One colorful, glossy ad in the campaign depicts Dolly the Cloned Sheep with eyes like AnnuityNet's logo (a black sphere with a streak of green) and the headline: "Genetic Re-engineering. What makes you think it just works on sheep?" Another ad is of a pill, resembling the AnnuityNet logo, dissolving on a person's tongue, with the headline: "It will make you forget everything you hate about annuities."
These ads started running in June 2000 to correspond with the introduction of the AnnuityNetAdvisor website. The company declined to disclose how much it was spending on the campaign. The company has been advertising the AnnuityNet.com site since March 1999 with Web banners, and began print advertising in July 1999.
AnnuityNet is in the habit of doing offbeat ads.
"All of the ads for both AnnuityNet.com and AnnuityNetAdvisor.com have had a modern sensibility that appeals to forward-thinking investors and advisors who have embraced the Internet economy," said Nancy Swanson, vice president of marketing. "It's fitting, really. Just as the products themselves are not traditional annuities, AnnuityNet's advertisements are not the kind [of ads] people traditionally associate with investing." All of the ads were created by Richardson, Myers & Donofrio of Baltimore.
The company also attempts to shake off the industry's stodgy image on its consumer website. On the site, the company tries to convey that variable annuities can be good financially, and that the problem lies in the way they are sold and distributed, Chalke said. It attempts to make the product more appealing and understandable through simplified language and comical images of, for example, an exasperated investor.
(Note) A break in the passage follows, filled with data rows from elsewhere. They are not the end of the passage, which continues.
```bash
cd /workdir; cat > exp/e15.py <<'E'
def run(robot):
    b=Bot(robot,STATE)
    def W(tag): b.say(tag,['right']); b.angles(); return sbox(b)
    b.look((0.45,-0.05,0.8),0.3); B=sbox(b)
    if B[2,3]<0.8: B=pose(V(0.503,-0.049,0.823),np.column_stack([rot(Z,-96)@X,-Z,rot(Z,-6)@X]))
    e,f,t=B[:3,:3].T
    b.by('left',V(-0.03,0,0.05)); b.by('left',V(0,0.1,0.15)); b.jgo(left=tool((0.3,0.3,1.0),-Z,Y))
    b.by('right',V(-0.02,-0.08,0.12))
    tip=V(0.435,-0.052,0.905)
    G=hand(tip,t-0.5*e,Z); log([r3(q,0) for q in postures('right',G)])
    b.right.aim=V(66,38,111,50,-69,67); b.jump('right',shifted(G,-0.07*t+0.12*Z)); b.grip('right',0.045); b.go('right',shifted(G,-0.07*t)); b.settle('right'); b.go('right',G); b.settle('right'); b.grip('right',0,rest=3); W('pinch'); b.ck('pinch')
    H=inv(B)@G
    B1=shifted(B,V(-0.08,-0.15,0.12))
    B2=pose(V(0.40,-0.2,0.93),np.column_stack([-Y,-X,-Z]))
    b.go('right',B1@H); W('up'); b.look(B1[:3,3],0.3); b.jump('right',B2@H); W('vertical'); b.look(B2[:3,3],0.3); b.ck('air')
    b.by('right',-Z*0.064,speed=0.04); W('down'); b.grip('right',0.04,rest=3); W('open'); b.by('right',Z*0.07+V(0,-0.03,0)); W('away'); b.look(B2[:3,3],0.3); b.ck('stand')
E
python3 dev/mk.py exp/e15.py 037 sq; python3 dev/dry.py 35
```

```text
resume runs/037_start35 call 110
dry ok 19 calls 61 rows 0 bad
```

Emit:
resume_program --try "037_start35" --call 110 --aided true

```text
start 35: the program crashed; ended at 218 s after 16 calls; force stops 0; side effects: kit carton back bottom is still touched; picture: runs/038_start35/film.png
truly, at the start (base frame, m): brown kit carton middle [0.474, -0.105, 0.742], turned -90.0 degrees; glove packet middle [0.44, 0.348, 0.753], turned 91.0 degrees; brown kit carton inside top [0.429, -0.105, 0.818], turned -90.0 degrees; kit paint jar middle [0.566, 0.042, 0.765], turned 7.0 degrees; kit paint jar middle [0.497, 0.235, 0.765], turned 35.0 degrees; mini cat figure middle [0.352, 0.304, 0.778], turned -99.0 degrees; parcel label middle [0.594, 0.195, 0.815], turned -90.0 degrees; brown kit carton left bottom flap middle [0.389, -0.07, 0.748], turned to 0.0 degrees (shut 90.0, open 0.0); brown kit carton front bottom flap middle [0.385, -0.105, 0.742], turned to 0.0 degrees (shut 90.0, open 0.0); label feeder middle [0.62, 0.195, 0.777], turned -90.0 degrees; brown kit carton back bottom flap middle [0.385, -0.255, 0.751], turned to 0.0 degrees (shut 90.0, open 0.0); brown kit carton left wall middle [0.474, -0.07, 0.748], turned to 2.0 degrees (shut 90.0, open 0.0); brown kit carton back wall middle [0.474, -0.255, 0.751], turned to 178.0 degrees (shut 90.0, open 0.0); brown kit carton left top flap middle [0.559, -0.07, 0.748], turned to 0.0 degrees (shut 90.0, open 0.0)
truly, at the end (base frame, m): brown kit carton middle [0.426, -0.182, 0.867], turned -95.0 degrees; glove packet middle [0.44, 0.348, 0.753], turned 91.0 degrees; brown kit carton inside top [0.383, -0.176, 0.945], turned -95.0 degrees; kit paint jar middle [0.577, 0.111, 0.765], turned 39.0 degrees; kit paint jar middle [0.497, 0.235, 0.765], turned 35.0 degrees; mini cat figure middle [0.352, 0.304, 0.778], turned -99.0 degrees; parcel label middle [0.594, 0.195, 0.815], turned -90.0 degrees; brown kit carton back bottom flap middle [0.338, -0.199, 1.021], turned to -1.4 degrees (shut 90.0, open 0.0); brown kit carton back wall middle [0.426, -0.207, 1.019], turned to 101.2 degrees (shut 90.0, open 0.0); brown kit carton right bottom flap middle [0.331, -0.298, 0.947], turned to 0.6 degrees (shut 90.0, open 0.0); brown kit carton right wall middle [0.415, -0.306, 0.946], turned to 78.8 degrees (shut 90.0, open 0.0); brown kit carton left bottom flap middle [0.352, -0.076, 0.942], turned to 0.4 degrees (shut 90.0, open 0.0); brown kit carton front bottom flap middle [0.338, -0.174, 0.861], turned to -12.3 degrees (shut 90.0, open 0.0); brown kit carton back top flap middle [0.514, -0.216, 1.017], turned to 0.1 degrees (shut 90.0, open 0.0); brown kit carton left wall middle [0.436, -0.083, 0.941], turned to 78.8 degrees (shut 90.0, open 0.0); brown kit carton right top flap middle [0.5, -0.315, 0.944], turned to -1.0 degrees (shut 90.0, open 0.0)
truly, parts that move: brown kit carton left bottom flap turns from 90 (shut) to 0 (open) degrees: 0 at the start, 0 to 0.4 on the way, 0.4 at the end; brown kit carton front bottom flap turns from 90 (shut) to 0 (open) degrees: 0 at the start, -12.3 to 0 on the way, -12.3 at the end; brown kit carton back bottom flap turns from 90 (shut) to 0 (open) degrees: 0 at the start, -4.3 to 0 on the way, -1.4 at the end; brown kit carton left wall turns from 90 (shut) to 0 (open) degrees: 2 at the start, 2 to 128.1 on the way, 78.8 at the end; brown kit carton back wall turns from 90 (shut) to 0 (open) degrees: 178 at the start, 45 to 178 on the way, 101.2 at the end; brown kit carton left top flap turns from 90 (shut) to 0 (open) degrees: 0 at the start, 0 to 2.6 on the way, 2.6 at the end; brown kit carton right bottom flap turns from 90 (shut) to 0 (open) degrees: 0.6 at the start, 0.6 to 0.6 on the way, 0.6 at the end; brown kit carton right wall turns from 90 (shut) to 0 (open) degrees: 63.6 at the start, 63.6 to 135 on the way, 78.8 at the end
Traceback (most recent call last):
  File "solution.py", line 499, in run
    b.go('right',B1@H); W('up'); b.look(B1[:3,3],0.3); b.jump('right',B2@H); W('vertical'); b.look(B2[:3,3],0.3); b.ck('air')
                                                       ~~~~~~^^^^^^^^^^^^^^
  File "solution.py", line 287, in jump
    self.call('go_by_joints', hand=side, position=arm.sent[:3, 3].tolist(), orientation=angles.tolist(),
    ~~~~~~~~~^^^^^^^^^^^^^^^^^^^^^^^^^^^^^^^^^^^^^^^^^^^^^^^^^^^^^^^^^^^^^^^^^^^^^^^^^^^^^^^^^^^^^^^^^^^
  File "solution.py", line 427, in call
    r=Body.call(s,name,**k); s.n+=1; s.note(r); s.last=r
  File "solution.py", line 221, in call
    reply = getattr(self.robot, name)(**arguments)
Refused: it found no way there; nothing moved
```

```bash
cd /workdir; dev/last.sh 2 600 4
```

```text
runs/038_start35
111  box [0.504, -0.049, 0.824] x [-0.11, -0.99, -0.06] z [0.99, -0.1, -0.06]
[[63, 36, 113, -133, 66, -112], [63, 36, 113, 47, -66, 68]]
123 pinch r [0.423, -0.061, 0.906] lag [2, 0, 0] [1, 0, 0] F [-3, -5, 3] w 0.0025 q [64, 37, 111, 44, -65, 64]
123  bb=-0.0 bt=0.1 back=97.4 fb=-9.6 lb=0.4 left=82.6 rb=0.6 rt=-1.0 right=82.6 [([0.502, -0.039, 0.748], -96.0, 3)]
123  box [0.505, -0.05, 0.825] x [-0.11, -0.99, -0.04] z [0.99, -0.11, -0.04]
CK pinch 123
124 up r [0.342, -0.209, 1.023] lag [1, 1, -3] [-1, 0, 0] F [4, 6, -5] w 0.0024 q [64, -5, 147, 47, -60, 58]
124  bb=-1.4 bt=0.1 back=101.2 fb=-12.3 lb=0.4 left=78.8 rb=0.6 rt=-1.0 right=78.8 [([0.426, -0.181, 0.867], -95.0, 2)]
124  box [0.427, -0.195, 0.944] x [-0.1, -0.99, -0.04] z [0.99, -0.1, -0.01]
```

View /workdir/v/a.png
Annuities can be more efficiently sold directly over the web than through other channels, Dunlap said. The site offers no-load funds with one-quarter of the distribution costs of offline annuities, said Dunlap. The products sold charge an average of 55 to 65 basis points compared to the industry average of 124.
Currently, AnnuityNet.com offers five annuities, each of them designed specifically for sale on the site. Lincoln National Life Insurance Company of Fort Wayne, Ind., AnnuityNet's primary sponsor, agreed to provide the test product. Lincoln National's eAnnuity was the first product on the marketplace in 1998, and the first annuity sold online. Online, customers can fill out applications, view their current asset allocation and account balances, transfer sub-accounts and add money to their accounts. The site also has tools showing the advantage of compounding interest on tax-deferred investing.
"No load annuities are what no load mutual funds were 20 years ago," said Chalke. "In 1980, no load mutual funds were an exotic product. Everyone was asking: what are they and where can you buy them?" Chalke believes the no load annuity business is approximately five years away from where no load mutual funds currently are and that the development of no load annuities will foster their evolution. The technology is now available so that for the annuities industry to catch up depends solely on customer acceptance of the direct sales of the product, said Chalke.
"It is really more the adoption rate of humans, not the technology," said Chalke.